I also started noticing what adjustments made a difference for my body and how it responded. I started being able to hear the language of desire in my body. As a former high-level competing athlete, I always thought I had high body intelligence. I can quickly pick up any sport. And I’ve always been an affectionate person who hugs a lot. Even before Orgasmic Meditation, I would have a party with some girlfriends, and we’d all pile on the couch close together and talk. But I never knew I had this amazing capacity to feel desire in my body. My capacity for connecting with other human beings, touching and being touched, was raised to a new level that was unprecedented for me.
My OM practice also positively affected my business.
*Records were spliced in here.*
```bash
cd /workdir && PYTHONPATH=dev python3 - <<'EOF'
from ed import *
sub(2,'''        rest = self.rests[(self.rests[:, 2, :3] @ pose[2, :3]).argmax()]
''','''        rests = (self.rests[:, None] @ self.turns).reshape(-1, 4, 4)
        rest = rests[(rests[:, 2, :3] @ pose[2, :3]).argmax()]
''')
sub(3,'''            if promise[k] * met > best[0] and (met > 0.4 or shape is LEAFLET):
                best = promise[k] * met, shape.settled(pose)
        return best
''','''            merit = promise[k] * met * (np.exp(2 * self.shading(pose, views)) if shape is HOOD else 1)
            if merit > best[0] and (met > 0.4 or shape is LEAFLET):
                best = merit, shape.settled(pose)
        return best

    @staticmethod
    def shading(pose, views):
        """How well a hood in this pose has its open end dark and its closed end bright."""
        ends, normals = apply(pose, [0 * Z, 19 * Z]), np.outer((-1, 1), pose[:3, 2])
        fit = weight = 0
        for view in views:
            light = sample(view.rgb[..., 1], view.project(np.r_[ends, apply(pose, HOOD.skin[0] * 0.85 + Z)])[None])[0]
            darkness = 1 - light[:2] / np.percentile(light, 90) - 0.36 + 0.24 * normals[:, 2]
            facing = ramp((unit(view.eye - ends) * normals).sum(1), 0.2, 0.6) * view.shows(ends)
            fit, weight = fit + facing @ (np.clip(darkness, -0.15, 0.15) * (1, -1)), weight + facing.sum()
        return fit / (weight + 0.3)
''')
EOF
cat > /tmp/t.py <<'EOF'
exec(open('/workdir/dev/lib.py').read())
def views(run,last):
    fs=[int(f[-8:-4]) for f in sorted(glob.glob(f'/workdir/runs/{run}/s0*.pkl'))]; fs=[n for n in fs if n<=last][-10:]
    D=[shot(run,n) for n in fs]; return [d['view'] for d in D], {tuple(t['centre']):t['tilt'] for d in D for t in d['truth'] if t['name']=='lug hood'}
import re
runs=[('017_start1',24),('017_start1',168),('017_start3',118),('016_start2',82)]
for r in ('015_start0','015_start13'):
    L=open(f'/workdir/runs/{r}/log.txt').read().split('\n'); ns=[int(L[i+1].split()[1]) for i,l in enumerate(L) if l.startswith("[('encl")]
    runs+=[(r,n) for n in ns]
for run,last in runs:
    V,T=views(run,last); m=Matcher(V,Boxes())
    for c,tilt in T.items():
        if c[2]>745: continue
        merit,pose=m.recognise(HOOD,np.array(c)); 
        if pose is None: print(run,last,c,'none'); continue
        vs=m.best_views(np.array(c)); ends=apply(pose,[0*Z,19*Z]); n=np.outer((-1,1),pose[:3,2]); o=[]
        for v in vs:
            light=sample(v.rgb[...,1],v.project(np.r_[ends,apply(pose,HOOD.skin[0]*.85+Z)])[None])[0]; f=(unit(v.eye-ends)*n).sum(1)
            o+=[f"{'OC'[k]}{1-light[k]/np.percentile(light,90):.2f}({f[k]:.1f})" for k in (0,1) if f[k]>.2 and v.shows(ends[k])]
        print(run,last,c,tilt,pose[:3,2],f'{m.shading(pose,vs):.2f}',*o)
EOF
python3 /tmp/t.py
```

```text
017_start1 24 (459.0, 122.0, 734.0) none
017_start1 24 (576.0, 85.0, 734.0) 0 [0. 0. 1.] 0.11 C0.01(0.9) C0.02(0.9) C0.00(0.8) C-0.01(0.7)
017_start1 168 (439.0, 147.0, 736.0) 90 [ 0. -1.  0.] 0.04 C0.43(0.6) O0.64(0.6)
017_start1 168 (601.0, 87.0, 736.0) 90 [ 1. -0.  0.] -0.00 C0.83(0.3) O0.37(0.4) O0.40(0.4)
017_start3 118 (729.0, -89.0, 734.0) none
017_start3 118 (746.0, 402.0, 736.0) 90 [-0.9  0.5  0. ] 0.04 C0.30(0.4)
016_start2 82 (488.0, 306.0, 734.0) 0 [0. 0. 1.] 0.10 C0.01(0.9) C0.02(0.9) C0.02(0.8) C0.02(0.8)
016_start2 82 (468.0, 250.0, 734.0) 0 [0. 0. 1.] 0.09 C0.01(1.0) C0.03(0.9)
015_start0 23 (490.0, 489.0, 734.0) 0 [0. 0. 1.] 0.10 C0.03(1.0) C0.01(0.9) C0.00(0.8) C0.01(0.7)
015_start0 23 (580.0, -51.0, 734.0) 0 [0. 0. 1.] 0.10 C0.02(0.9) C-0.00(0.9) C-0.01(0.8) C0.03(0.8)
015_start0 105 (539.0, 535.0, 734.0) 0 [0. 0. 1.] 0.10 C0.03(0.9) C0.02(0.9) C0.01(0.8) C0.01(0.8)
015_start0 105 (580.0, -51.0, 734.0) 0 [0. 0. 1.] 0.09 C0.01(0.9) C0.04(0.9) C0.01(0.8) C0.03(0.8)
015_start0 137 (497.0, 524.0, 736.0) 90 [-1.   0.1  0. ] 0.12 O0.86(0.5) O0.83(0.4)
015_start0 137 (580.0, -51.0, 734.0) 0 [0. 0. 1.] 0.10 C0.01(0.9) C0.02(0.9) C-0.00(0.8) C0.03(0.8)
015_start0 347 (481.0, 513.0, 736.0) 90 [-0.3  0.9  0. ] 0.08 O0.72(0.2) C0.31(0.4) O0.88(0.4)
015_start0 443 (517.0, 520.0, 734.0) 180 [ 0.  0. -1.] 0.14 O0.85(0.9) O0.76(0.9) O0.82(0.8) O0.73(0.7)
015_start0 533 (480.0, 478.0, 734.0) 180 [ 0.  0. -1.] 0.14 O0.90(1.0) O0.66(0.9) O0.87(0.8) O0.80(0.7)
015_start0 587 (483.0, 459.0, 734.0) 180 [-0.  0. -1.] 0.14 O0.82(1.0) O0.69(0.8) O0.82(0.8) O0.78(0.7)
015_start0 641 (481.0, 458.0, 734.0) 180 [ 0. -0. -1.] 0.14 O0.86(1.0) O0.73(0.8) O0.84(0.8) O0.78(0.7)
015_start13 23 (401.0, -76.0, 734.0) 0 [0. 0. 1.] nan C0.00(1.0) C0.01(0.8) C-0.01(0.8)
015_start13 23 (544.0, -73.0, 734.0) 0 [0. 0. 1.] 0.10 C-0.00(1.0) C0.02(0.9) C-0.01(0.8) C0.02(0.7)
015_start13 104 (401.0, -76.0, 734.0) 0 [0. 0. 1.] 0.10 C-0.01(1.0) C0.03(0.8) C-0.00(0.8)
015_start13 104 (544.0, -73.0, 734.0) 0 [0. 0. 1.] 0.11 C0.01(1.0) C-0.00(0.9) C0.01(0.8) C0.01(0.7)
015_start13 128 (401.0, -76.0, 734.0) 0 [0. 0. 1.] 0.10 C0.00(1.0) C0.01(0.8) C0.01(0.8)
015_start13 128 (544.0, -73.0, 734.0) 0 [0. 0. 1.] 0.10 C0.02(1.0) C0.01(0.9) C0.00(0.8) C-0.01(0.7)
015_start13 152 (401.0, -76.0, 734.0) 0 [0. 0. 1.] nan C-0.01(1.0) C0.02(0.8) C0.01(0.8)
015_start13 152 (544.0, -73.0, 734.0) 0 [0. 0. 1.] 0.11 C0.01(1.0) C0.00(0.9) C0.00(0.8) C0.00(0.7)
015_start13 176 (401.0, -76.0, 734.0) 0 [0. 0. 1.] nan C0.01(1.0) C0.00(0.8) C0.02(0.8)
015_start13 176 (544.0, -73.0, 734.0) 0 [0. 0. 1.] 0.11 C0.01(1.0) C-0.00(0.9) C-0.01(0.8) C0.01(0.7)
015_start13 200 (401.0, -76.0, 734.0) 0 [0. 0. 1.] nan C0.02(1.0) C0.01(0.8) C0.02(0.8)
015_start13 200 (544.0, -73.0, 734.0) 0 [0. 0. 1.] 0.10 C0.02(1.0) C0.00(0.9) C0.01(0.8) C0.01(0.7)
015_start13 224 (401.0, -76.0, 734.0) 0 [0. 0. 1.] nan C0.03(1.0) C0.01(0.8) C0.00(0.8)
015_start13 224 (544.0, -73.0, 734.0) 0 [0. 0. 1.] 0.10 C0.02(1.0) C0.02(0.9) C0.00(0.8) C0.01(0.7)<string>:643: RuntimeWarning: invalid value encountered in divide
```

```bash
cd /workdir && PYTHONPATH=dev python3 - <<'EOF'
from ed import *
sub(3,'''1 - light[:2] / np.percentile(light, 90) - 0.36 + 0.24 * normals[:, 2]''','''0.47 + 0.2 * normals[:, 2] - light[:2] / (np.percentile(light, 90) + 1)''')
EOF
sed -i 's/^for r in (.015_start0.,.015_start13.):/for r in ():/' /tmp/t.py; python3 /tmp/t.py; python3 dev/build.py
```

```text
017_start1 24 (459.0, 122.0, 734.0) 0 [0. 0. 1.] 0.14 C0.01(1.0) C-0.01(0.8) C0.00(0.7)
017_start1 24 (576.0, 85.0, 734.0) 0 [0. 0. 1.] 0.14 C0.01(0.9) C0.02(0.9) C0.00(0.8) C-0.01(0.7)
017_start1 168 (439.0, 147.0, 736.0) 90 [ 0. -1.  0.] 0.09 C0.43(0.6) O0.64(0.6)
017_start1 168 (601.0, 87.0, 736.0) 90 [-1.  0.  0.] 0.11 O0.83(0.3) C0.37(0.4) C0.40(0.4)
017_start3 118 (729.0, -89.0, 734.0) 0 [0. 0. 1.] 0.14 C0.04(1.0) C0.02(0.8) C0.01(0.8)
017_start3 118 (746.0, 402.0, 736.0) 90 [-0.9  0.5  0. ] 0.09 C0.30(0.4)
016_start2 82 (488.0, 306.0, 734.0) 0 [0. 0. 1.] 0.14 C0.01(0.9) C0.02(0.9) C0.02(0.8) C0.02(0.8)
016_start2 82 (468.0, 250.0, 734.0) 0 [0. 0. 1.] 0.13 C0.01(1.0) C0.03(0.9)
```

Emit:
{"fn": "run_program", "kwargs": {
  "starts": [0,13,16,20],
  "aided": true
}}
In the past, there had always been this fear of my power. I have a lot of masculine energy, and I always feared that in my business, family, and friendships, if I came on strong and asked for things or made constructive criticism or something like that, it would sound like I was steamrolling the person. But I’ve learned from so many strokers that people want to please. They’re looking for excellence. They’re looking for direction.
So now the question for me is, how do I deliver the information? I’ve learned through OM that requests can be made from the perspective of the sacred feminine speaking. When I bring this feminine power into business conversations, people are receptive and open and respond more powerfully to my requests and suggestions. There’s an eager receiving that occurs.
Now, I don’t feel like a steamroller anymore, and that’s a huge shift for me. I no longer try to censor my expression. I can be my strong self. Not surprisingly, my sales closing ratios are great! And my honesty and clarity with potential clients work in everyone’s favor.